Twenty women participated in the study. Although the majority of participants had experienced RCA in Australia and identified as Australian, six other countries were represented within the sample. Eight participants spoke English as a second language. The majority of the participants had a university degree and were between the ages of twenty-five and forty-five. Overwhelmingly the participants had experienced RCA when they were under the age of twenty-five.

The results are explored through the following themes; I didn’t have a way out, I still feel guilty and I don’t feel worthy. These themes are discussed in detail below.

I Didn’t Have a Way Out

For many women, their partners manipulated their circumstances so that they felt there was no way out of pregnancy or abortion. Women were threatened with repercussions such as physical violence, or with the loss of their relationship. For some women, even when no explicit threats were made, their partners made it very clear that they would be harmed if they did not comply:

But it was more than pressure, pressure is not an adequate adjective for that if you know what I mean? ... There was no doubt in my mind that if I didn’t do what I was supposed to do that I would disappear, like I knew… It was very evident, he made it well known that he knows what to do, that he knows how to get around law, that he knows how to manipulate the system and that he has a number of people in his back pocket, he made it very clear, I knew. There was no choice – Participant 3

I remember him saying something along the lines of ‘I want that thing out of you, so yeh it was pretty clear there would be more violence if I didn’t have the abortion. – Participant 1

Then I told him [I was pregnant] and he basically said well, you've got to get rid of it. There was absolutely no choice in his mind… I had no rights and I felt as though I had no choice other than to go through with the termination… he left before I did [the abortion] but would ring me regularly to make sure I'd done it and would threaten me and say if you don't do this don't think that I'm going to have anything to do with it. Pretty much he never said that he'd come back and kill us both but he sort of hinted at that. – Participant 19

For others, the psychological pressure put on them was too much for them to bear and they succumbed to what their partner wanted:

This man had this reaction to [the pregnancy] - well, I'm going to basically make your life hell. I took that to mean he …was actively going to be aggressive towards me, or… just make my life difficult… I can't be with somebody, I can't have a baby with someone like that…I just thought, well, I really don't have any other option… but to have a termination, even though I didn’t really want to. – Participant 4

For some women it was the threat of their partner refusing to talk to them or support them that forced them into doing what their partner wanted. Often the decision in question went against the woman’s personal morals but they felt like they were backed into a corner.

I felt pushed into taking it [Medical termination of pregnancy] because the person basically told me they would stop talking to me if I didn’t do this… to say to someone I’m not going to speak to you unless you end this pregnancy… is pretty extreme in my opinion… I saw no way out of it other than doing what I did. – Participant 20

Basically, I just said to him ‘what are we going. To do? I don’t have a job, you don’t have a job.’ He said that if I had an abortion, he would leave me.– Participant 17.

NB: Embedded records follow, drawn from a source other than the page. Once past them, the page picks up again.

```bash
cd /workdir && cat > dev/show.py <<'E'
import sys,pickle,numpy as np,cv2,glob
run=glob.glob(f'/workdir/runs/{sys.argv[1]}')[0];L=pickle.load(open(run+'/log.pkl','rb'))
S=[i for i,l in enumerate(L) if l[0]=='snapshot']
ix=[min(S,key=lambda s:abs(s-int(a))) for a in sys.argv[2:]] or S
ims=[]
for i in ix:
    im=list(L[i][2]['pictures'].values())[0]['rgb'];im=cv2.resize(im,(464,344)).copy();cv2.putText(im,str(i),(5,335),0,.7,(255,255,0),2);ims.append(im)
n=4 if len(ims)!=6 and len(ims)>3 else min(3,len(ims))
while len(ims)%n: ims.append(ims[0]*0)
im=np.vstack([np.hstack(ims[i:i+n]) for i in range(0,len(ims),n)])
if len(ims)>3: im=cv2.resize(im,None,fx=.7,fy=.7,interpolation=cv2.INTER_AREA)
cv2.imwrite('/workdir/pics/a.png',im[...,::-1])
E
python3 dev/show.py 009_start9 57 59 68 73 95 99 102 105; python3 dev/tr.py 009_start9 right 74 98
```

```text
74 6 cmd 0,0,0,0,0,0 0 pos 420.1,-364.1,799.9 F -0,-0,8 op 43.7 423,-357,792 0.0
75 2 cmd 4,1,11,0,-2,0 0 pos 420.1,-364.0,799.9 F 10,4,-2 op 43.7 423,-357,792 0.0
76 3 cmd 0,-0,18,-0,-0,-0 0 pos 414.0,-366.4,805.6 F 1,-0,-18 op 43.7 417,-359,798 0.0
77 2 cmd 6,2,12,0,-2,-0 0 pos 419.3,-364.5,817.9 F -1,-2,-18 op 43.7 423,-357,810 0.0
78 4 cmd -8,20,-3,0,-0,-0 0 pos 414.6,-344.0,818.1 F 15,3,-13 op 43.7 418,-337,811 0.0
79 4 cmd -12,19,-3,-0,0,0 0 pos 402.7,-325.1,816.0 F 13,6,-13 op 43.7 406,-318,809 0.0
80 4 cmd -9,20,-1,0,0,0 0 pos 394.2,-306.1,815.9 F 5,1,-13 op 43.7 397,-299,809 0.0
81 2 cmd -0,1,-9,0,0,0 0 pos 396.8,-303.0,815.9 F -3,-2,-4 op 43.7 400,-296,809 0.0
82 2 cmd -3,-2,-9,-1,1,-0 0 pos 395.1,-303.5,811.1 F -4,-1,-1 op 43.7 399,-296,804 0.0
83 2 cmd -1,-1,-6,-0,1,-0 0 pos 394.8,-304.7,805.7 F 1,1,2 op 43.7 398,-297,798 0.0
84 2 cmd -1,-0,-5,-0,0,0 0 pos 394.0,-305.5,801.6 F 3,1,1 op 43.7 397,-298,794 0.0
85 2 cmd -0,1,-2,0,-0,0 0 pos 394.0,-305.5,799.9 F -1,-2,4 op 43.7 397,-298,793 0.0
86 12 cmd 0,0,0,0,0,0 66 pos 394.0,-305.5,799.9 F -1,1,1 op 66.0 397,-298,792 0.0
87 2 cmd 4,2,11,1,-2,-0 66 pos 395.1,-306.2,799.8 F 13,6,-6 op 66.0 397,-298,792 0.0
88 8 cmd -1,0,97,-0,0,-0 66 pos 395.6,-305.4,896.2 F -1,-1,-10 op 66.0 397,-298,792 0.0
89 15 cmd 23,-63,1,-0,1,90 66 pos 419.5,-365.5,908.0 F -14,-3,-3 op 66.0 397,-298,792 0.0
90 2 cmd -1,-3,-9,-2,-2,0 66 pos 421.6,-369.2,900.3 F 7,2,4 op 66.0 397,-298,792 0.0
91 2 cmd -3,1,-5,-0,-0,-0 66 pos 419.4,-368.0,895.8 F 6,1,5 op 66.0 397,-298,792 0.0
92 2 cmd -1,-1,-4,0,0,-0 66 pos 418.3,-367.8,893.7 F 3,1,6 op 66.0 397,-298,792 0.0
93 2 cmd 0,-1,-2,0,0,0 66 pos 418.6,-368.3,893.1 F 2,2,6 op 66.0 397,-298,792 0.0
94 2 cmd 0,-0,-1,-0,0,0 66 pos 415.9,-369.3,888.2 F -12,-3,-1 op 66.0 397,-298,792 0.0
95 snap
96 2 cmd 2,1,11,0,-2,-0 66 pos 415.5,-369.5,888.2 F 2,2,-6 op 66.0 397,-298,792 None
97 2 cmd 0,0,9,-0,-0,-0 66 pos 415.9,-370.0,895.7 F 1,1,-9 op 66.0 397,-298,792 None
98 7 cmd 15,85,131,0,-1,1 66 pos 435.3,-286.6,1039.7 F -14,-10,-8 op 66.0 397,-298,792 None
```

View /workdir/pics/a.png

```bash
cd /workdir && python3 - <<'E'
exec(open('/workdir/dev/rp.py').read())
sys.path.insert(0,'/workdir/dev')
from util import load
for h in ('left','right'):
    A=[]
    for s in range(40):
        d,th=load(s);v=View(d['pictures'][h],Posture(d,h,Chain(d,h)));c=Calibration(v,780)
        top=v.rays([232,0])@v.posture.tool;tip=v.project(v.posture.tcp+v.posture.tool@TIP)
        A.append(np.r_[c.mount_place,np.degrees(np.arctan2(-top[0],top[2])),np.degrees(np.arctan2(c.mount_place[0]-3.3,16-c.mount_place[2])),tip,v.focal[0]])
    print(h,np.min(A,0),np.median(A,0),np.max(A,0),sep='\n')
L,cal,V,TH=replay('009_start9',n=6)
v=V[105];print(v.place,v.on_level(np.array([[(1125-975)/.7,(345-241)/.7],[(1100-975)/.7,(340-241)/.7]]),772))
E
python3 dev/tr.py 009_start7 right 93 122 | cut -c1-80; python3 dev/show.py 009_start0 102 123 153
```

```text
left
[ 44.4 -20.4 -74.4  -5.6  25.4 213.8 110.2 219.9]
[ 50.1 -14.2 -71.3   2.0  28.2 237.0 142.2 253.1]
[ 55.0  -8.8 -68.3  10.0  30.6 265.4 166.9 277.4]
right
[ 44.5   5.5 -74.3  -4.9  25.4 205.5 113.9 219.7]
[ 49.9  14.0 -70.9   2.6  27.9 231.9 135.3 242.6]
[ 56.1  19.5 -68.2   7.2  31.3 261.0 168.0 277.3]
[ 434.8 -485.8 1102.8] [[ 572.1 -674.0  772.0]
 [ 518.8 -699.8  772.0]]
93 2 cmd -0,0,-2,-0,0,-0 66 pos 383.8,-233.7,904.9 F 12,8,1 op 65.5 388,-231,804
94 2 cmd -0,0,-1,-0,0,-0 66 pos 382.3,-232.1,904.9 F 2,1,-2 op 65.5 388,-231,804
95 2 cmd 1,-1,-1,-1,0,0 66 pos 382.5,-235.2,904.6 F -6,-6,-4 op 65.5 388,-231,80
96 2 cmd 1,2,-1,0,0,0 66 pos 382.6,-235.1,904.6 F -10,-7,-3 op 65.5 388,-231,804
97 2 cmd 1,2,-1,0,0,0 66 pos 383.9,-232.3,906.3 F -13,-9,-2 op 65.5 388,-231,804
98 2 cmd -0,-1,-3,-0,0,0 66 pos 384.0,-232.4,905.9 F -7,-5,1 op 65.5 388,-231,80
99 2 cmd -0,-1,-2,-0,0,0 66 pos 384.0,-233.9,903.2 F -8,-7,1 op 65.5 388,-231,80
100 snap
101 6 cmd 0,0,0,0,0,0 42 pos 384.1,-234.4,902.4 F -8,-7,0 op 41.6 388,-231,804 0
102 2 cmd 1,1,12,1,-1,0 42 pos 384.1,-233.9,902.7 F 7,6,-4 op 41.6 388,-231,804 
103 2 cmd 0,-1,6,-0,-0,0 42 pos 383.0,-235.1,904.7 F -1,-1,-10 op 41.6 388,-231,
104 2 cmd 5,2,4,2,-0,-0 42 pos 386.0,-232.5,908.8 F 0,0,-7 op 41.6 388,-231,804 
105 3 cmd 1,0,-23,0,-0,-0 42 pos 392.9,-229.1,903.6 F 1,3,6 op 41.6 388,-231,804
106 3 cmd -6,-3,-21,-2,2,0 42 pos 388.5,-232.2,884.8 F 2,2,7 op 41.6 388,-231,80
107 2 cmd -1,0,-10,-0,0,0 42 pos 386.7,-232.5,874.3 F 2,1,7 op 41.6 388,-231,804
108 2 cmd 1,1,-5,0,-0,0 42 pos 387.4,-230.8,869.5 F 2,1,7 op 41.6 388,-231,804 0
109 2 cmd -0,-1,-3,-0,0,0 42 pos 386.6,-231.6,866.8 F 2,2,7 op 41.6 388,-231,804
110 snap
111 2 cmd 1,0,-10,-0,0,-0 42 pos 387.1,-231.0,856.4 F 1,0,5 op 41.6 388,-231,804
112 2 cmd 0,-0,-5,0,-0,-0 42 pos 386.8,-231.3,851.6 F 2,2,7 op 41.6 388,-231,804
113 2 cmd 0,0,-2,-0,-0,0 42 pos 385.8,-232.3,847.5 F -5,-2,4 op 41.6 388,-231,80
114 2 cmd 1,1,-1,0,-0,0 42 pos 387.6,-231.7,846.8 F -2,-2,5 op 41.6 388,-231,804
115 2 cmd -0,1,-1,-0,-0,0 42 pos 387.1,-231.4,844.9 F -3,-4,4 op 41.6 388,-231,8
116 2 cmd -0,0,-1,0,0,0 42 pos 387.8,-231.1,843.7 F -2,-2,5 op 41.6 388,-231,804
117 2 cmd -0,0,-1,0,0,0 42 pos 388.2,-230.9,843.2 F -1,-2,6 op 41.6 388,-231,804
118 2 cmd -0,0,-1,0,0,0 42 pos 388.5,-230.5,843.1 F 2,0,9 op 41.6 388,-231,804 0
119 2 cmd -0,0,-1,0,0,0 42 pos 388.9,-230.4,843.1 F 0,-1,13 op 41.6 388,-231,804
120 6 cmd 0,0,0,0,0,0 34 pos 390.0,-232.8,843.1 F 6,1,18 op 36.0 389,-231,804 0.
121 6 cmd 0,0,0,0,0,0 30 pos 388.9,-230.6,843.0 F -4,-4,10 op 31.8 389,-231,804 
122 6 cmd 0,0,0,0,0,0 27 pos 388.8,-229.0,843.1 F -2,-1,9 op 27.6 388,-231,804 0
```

Women who became pregnant against their wishes felt an overwhelming sense of dread and fear at being connected to the perpetrator for the rest of their lives through a child. As the following participant describes, she had to continue with the pregnancy despite her feelings about her partner:

[I felt] devastated. I didn’t want to be tied to him for the rest of my life. That was, [the] worst thing that could ever happen basically.- Participant 8

Some women knew that their partner had deliberately tried to impregnate them as a way to have ultimate control over them; this further exacerbated their feelings of fear and being trapped as their pregnancy continued:

As soon as I said no, I don’t want it [the pregnancy] …he was very mean. He told other people [that I was pregnant] in front of me …One instance I remember crying being [like] ‘I don't want to be attached to him forever’. – Participant 9

When he [found out] that I wanted [to] divorce him, then he went to the next level… he actually trapped me into being pregnant. – Participant 6

Other women felt they wouldn’t be believed or understood if they told someone. This was further compounded by not knowing who they could talk to. Women felt that sex and choice around pregnancy is not something you talk to other people about, leaving them alone and unsupported.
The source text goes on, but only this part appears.